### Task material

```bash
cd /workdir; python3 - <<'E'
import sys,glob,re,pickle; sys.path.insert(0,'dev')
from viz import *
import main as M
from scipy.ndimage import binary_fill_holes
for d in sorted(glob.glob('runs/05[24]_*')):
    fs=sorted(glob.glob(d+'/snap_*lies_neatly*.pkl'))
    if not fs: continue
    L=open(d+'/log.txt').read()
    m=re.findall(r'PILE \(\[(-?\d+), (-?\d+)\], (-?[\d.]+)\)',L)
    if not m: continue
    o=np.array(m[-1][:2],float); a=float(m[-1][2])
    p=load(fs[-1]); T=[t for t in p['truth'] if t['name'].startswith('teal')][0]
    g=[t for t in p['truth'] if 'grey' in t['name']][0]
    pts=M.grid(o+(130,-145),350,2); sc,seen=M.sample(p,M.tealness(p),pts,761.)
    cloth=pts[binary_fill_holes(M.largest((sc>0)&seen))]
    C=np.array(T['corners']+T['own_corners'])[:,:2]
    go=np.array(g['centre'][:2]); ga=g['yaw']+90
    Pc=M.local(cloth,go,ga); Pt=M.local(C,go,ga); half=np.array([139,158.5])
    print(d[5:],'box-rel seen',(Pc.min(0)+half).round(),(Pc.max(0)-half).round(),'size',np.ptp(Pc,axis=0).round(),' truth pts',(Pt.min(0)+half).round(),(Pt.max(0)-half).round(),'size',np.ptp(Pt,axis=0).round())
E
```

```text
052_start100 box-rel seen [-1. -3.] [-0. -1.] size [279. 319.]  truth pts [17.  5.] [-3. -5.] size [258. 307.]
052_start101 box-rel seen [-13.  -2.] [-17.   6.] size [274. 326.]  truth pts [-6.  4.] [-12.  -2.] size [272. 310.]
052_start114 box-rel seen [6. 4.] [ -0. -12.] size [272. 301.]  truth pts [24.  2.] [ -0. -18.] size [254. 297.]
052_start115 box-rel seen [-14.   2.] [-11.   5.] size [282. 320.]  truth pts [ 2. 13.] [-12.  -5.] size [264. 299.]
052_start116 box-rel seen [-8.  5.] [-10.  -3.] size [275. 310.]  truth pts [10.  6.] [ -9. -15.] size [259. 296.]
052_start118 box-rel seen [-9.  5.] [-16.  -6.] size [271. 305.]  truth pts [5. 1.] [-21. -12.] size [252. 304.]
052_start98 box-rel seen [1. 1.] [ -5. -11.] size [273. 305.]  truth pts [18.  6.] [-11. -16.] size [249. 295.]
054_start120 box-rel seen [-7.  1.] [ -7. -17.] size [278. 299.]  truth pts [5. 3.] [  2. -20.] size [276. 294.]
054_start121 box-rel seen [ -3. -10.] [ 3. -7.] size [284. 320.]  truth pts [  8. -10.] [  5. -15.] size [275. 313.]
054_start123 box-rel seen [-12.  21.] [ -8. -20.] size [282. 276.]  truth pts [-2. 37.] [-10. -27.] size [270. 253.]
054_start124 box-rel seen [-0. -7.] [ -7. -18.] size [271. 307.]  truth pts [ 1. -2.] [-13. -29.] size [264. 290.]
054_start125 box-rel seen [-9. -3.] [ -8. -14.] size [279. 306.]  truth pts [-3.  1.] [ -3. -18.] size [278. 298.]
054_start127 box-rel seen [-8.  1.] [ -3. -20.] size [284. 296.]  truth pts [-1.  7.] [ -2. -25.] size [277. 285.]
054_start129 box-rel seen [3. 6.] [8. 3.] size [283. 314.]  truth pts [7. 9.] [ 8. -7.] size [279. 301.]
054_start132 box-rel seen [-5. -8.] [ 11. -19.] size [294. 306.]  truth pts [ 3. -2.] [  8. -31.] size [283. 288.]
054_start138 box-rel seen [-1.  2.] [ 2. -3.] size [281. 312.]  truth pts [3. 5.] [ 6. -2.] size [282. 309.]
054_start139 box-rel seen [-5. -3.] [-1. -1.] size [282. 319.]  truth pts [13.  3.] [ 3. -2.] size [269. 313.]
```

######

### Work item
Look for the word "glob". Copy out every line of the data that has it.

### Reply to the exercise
import sys,glob,re,pickle; sys.path.insert(0,'dev')
for d in sorted(glob.glob('runs/05[24]_*')):
    fs=sorted(glob.glob(d+'/snap_*lies_neatly*.pkl'))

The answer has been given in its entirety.